I created a blog because I wanted to share my thoughts with the world. However, I haven’t posted anything in awhile because I did not know what to write about it. I was in the midst of a couple of drafts, but I was not passionate about what I was writing. I don’t want to write just for the sake of posting something, I want to write because I have something important to say. I needed to be inspired, but I couldn’t find the inspiration to write something worth posting.
Now that it is the new year I have finally found something I want to share with everybody. Recently I have been going through some personal troubles. I do not often tell others about my problems and there have been several times where I have felt like I wanted to give up. I wanted to give up on everything, because I felt like there is no point in continuing with life. I am currently a student in university and I’m not sure if I a hundred percent like it. Being in university, I’ve been distant from some people in my life. Being distant from these people have made me wonder why some say they will always care about you, but end up forgetting about you. I do not understand this because I am not like this. I understand that people change and become busy, but they are certain people that have stuck by me for years, so why is it that some people forget about you? With the combination of my never ending thoughts about my troubles insomnia has caused me to become a tired,empty, lifeless zombie roaming the earth.

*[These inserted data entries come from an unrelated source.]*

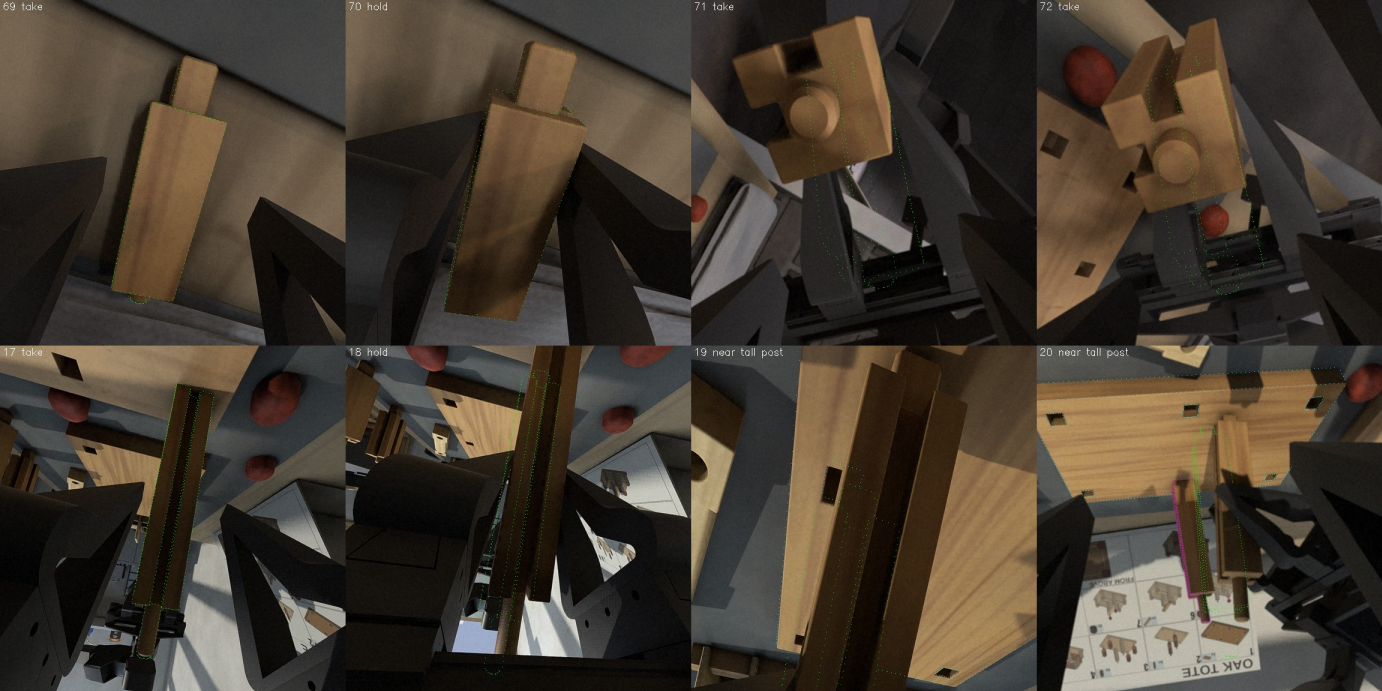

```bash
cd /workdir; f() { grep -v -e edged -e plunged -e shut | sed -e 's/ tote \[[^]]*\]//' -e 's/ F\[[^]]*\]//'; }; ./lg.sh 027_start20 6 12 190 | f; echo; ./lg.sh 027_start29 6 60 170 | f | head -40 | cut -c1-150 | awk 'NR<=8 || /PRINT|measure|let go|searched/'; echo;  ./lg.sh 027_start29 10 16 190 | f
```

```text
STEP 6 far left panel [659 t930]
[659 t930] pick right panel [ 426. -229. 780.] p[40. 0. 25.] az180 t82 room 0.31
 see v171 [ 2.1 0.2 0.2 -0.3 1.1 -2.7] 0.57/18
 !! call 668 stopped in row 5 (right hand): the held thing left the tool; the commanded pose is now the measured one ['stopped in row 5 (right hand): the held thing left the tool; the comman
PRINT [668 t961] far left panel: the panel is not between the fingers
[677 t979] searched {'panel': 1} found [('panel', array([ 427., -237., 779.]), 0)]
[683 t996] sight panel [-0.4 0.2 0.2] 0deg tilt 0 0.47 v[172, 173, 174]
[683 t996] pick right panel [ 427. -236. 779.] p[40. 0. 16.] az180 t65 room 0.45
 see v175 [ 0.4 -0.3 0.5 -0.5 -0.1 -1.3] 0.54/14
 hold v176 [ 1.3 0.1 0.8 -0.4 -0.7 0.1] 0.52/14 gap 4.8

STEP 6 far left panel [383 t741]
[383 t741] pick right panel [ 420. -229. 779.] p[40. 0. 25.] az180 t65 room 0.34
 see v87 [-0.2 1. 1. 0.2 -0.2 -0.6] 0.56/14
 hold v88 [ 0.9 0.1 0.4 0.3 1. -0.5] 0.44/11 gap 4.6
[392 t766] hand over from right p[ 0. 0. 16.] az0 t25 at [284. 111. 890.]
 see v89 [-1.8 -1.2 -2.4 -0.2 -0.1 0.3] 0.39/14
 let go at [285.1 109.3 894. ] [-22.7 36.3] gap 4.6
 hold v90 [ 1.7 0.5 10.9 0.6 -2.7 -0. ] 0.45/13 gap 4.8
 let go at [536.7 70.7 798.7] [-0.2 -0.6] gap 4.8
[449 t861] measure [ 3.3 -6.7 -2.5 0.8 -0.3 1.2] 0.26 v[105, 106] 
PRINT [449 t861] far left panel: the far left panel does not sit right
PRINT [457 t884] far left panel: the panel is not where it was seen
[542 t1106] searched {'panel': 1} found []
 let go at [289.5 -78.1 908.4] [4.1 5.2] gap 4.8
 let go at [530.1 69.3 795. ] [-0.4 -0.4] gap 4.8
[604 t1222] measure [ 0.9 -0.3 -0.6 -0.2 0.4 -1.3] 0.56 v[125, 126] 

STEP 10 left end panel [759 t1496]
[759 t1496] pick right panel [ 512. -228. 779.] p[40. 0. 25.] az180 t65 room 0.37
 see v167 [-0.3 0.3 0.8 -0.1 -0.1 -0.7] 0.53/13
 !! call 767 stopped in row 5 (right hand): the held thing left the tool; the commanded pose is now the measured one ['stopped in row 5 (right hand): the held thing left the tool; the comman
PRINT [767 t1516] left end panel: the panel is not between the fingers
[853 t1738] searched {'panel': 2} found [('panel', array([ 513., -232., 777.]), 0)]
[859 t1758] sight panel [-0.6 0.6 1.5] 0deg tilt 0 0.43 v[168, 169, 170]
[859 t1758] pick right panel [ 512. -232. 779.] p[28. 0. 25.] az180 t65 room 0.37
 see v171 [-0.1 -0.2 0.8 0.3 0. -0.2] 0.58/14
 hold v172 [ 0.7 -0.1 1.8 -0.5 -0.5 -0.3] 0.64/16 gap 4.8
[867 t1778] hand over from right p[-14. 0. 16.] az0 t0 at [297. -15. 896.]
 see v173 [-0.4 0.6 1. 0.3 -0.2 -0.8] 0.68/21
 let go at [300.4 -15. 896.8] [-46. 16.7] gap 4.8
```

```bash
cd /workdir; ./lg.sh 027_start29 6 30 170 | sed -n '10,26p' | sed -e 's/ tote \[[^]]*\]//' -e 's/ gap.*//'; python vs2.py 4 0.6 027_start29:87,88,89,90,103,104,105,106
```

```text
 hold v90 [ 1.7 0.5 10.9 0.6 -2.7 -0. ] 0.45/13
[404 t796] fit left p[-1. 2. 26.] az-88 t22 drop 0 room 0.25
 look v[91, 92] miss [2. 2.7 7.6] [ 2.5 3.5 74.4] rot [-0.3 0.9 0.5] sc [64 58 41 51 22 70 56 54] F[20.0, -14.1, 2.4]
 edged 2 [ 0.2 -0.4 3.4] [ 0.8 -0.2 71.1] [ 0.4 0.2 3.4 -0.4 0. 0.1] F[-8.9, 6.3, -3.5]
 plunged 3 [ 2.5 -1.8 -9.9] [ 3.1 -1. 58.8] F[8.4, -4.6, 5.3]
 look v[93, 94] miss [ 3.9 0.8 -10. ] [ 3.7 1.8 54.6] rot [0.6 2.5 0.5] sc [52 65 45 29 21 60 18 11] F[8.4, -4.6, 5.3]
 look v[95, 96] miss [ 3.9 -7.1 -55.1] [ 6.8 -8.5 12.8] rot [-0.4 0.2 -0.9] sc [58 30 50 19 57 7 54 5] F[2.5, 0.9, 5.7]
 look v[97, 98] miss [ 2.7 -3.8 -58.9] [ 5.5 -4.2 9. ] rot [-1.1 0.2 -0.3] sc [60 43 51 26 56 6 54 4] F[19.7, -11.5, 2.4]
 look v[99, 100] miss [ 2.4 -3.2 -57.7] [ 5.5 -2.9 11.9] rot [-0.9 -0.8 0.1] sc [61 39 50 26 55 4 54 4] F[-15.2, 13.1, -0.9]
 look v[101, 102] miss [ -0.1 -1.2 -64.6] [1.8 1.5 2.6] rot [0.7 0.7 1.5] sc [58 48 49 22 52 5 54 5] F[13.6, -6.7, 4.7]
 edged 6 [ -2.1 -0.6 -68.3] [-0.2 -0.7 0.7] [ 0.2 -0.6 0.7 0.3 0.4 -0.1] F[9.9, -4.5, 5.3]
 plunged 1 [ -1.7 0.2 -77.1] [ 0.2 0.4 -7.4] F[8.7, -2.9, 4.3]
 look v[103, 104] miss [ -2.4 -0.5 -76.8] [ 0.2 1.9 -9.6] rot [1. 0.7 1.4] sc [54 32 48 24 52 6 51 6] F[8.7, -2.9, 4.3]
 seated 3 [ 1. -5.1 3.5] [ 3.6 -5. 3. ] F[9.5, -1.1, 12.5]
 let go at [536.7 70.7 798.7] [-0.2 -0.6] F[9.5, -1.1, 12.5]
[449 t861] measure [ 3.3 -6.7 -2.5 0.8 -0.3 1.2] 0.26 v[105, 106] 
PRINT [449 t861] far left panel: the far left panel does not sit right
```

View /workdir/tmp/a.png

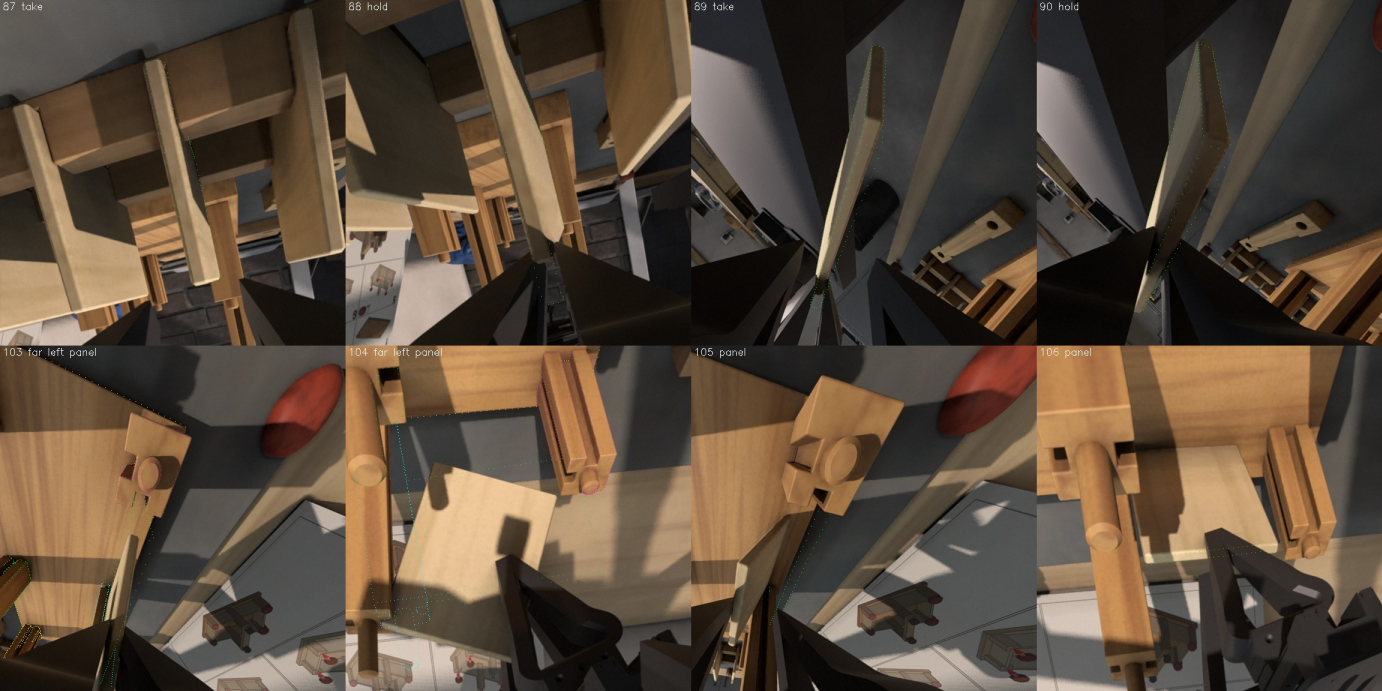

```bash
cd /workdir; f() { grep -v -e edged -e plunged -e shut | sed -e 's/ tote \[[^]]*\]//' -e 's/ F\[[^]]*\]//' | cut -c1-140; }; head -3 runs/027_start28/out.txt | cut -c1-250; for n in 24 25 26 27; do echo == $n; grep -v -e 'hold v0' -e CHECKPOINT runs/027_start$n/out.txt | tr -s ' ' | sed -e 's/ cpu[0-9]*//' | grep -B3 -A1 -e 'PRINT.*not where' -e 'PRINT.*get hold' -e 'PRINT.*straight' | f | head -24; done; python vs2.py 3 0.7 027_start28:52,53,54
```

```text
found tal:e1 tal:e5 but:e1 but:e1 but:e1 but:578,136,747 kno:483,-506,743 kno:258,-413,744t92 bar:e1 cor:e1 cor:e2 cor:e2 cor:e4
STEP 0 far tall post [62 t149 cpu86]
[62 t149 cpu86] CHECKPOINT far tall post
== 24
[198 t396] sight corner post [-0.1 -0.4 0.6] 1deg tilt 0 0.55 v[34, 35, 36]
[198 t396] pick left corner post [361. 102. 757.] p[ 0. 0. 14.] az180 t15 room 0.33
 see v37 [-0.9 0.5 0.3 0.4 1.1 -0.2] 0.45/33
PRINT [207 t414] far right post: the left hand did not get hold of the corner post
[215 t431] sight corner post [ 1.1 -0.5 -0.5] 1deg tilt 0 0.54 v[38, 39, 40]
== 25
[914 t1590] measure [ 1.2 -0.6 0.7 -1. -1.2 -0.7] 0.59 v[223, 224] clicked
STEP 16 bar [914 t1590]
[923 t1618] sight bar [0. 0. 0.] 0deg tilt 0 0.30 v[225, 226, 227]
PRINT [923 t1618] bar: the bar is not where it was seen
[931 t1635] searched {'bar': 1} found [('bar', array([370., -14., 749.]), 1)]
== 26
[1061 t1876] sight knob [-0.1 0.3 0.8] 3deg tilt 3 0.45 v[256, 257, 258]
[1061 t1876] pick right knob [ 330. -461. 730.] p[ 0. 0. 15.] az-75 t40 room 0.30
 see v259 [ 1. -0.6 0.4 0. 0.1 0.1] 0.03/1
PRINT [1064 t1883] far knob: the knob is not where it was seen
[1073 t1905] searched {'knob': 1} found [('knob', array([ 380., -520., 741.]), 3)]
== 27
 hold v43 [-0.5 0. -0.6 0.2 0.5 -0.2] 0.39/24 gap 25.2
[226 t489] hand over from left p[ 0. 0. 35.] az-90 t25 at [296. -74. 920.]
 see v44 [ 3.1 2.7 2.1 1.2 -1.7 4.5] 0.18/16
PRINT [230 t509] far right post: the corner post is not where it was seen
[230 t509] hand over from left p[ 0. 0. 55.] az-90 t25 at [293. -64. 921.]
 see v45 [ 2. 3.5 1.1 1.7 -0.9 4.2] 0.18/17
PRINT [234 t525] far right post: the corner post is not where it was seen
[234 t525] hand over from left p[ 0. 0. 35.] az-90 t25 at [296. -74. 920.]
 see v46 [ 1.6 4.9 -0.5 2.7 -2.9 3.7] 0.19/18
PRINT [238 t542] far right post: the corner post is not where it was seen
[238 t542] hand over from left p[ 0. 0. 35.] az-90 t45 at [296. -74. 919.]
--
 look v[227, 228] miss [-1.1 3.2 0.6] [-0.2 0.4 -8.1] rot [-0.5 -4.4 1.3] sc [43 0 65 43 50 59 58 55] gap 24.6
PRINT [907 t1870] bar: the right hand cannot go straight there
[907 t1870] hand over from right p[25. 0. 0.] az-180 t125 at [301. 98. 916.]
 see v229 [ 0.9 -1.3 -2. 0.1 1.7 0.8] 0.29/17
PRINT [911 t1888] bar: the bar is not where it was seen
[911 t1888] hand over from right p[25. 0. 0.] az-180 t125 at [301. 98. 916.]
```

I needed to be reminded why I shouldn’t give up on myself, and there are two people who reminded me why I am living. Firstly, my mother. My mother is the most difficult person on the planet. I have said terrible things to my mother, but she’s always been there for me. She works herself to exhaustion, but makes sure my siblings and I, have the best of everything. Like most people my mom wanted to go to school and travel the world, instead she got married and had three children. Sometimes I think that my mom does not deserve the life she has. I even think that it’s okay if my siblings and I weren’t born because than she would be able to have the life she wanted. She would be happy. My mom is one of the strongest people I know and I don’t know how she does it. I would not be able to raise three children.After all, I am lucky to have a mom who did not stop give up on herself or her children, the best way I can repay her is to be successful and happy. Once my siblings and I are successful we can take care of her so she can know that her life was worth something.
Another person that reminded me why I can not give up, is my friend Kimberly. I met her in my junior year of high school and we’ve been friends ever since. Kim has taught me that is important to love yourself. She has taught me that life is to short to weep for hours just because something isn’t going according to plan. Feeling sorry for yourself is not going to make your life better. The only way your life can improve is to be thankful and never stop striving for your goals. Despite her hardships Kim never stops being herself and continues to make the most of her life. I don’t think I realized how grateful I am for her friendship, until I saw her video on her youtube channel called New Year Checklist. I know some day she will be a Youtube phenomenon because she didn’t give up on herself. The world will realize how fabulous she is, and she will inspire not only me but thousands of people.
Hence, I would like to take the time to say thank you to my mother and Kim for inspiring me and reminding how much I have to live for. This new year I learned that you have to believe things are going to get better, because if you don’t you will never be inspired. Be thankful for what you have and for those who are there for you. Despite your hardships, you have to believe you deserve happiness because that is only the way your year will be better.